Pardon les Enfants.
Je vous demande un pardon impossible. Je vous demande pardon au milieu d’un champ de ruines d’idées, de réflexions et de valeurs.
Car une colère sourde ruisselle à l’intérieur de moi. Un vent de révolte qui se brise contre un mur d’idéaux démolis. Une lueur d’espoir vacille mais elle semble déjà surannée, prête à être piétinée.
Je sens la haine et la violence flotter dans l’air, elles s’infiltrent un peu partout. Elles n’ont pas d’odeur. Elles s’infiltrent dans leurs corps, sous leur peau et ils finissent par leur appartenir.
D’où vient ce mal qui ronge et qui se diffuse ? La banalité du mal semble s’incarner en des lieux, en des êtres et en des idées de plus en plus nombreuses.
Mais pas en vous, les Enfants.
Je sais que celui ou celle qui prendra le contrôle de ce pays n’a pas d’enfants. Je crois, et c’est le pire, qu’aucun d’eux n’ont jamais pris le temps de vous observer, de vous contempler, de vous écouter, encore moins de vous aimer.
Vous êtes aujourd’hui les Enfants avec un grand E. Leurs noms à eux ne sont plus propres, ils sont Salis avec un grand S. Salis car ils ont piétiné la dignité de tellement d’entre nous, car ils ont oublié que vous aviez un futur. Que vos vies se poursuivront au sein des décombres dont ils seront responsables, quand ils ne seront plus là pour les regarder en face.
Ils vous creusent une fosse profonde. Un trou dont j’ignore s’il a un fond. Un trou qui n’a pas de nom. Des monstres se sont créés, ils ont fécondé ici et là. Ils se sont infiltrés dans les vies et avancent aujourd’hui à visage découvert, sans honte.
Contrôler et diviser pour mieux régner. Apeurer pour ne pas justifier. Créer un système tout-puissant dans lequel le contre-pouvoir n’est pas, ne sera pas. Dans lequel il n’est jamais question de vous.
Bercés par la démesure, l’ignorance, ou l'habitude, ils ont fait de nous des esclaves. Ils nous ont enchaînés à ceux qui ne représentent qu’une minorité. Sans la moindre pensée pour vous.
Comment peut-on penser que cette femme ou cet homme, bientôt à la tête de notre pays, puissent vous représenter ? De toute manière, vous ne votez pas.

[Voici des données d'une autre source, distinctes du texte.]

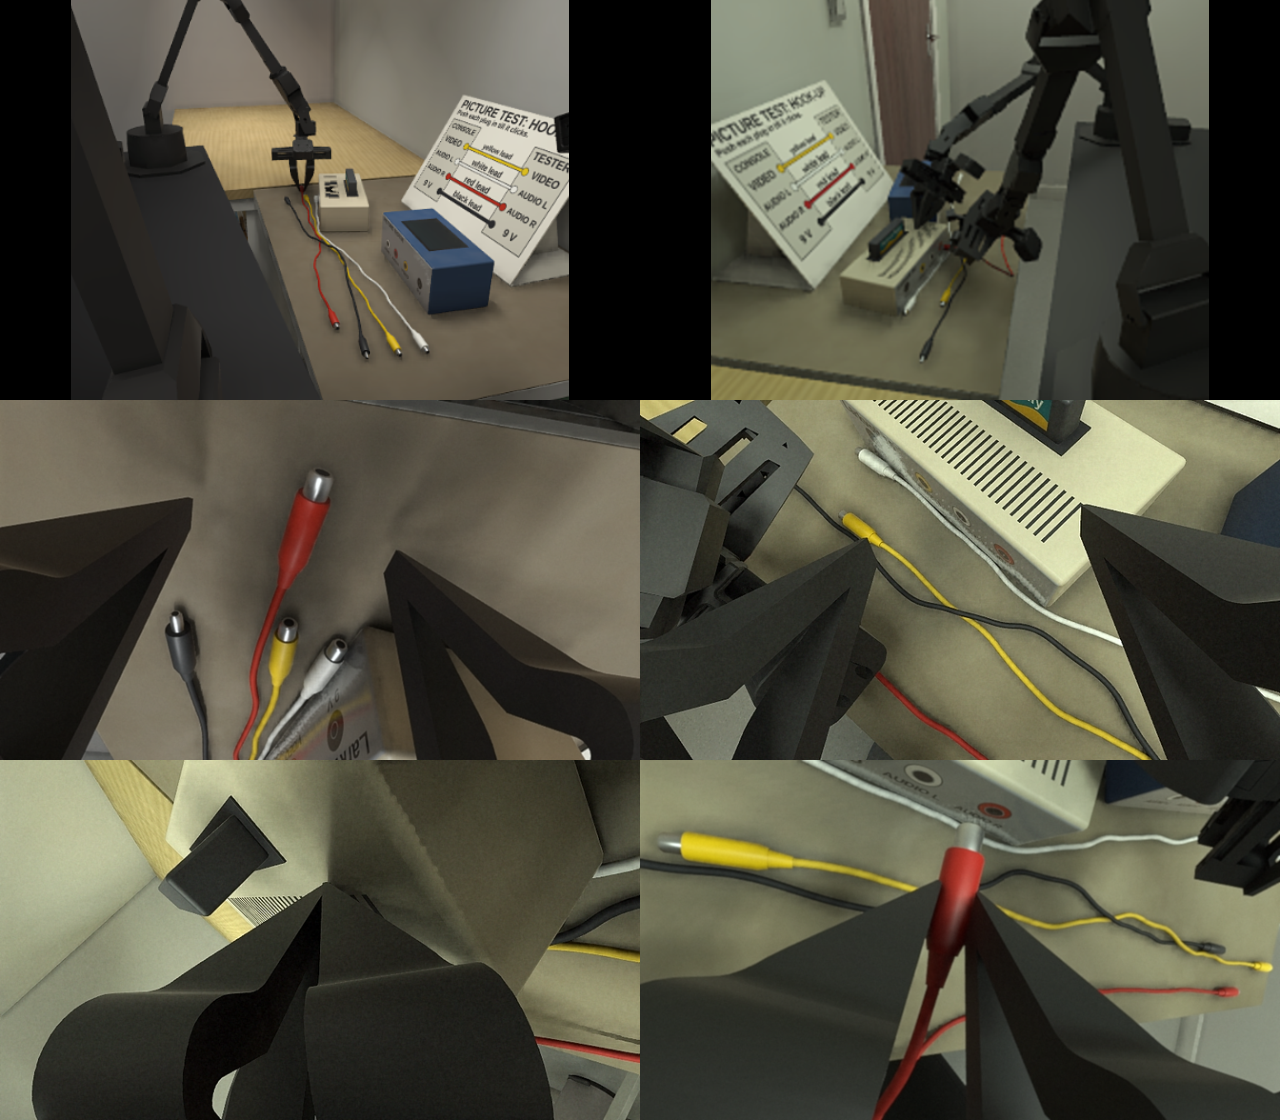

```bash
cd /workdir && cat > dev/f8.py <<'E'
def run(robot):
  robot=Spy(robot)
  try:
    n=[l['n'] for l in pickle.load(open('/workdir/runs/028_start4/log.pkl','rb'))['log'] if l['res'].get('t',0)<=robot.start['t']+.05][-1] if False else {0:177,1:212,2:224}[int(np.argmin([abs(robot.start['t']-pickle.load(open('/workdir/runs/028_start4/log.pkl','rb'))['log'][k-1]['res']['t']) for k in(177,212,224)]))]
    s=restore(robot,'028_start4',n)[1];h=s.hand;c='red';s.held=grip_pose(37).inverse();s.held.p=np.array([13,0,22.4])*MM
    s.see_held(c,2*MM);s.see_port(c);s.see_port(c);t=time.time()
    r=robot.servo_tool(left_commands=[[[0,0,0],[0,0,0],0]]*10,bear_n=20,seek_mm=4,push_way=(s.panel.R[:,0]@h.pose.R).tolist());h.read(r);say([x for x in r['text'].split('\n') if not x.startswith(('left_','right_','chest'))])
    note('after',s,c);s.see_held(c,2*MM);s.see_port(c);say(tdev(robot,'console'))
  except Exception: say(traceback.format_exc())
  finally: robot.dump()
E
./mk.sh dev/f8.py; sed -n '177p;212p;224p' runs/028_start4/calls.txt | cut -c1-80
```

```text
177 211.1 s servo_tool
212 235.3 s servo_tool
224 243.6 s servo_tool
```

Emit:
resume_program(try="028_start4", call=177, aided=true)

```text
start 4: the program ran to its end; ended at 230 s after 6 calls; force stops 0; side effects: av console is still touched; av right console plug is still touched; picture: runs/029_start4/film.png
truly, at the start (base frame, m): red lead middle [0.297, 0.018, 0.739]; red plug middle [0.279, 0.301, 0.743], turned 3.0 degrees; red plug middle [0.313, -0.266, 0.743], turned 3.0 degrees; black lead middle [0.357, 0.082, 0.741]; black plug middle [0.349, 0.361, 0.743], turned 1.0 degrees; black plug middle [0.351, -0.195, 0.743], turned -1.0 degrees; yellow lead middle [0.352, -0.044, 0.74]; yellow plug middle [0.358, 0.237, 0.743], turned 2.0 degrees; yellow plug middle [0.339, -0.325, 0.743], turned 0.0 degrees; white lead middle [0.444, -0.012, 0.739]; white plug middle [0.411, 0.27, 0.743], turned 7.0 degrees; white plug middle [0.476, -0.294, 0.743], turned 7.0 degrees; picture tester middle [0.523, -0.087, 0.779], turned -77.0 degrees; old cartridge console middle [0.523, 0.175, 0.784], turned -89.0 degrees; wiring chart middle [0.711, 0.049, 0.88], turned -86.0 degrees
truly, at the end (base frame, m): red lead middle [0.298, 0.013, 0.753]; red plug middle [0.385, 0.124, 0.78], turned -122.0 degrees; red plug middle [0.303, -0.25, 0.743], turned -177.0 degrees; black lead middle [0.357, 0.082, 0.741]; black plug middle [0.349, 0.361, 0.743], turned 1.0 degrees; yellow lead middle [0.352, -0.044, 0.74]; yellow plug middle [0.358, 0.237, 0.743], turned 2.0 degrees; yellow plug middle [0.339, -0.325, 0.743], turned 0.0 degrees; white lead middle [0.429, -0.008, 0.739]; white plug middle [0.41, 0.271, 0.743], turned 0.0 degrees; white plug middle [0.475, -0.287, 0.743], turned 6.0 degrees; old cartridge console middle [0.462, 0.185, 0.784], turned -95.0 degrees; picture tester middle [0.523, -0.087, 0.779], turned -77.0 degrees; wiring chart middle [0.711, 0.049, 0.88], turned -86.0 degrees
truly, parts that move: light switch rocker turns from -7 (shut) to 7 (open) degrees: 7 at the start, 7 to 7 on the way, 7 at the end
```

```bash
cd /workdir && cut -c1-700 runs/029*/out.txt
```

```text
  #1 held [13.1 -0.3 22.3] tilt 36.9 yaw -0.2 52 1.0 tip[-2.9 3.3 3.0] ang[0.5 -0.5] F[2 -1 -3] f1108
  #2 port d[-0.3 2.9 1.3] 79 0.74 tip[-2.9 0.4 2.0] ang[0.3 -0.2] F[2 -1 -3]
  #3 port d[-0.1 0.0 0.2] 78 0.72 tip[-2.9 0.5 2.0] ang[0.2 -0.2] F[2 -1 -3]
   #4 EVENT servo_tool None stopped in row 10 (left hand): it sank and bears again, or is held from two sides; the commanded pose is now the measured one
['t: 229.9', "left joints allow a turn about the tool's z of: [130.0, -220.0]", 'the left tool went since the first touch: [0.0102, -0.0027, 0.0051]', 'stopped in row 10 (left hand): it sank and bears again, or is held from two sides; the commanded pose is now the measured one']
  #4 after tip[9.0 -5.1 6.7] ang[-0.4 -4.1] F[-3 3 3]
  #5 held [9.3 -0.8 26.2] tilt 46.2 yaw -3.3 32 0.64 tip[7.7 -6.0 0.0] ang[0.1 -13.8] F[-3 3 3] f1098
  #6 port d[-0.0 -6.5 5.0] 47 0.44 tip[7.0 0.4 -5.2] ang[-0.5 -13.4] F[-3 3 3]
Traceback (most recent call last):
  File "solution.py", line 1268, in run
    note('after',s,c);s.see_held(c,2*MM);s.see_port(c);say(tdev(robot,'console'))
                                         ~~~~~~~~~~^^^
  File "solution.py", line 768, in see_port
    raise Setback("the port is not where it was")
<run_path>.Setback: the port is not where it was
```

C’est vrai ils s’en foutent de vous laisser une planète pourrie, des guerres. Pour l’instant ils peuvent encore vous abrutir (comme nous d’ailleurs) avec des écrans, nous faire croire que la beauté du monde se reflète dans des baskets. En espérant comme ça que vous nous ficherez la paix avec ce demain encore lointain… Avec un peu de chance ils ne seront pas là pour voir et ils s’en lavent les mains.
Vous êtes l’amour inconditionnel et ils incarnent l’égoïsme le plus abject.
Vous partagez avec spontanéité quand ils ne pensent qu’à leurs propres intérêts.
Ils sont le passé, le présent qu’ils saccagent et vous êtes l’avenir.
Vous pardonnez quand ils sont partout à sanctionner et à interdire.
Vous cherchez à comprendre la complexité de notre monde quand, dans le même temps, ils simplifient, omettent l’essentiel et nous empêchent de croire en l’existence du moindre paradoxe.
Leurs promesses ne sont pas des dettes, elles seront des mensonges.
Je connais la pugnacité avec laquelle vous parvenez à progresser, à apprendre, à comprendre.
Vous êtes forts, vous êtes justes et pour les plus âgés d’entre vous, vous entrevoyez ce système en déliquescence.
J’ai peur pour demain. Pour vous.
Mais chaque jour, je continue à espérer que vous pourrez venir cracher sur nos tombes.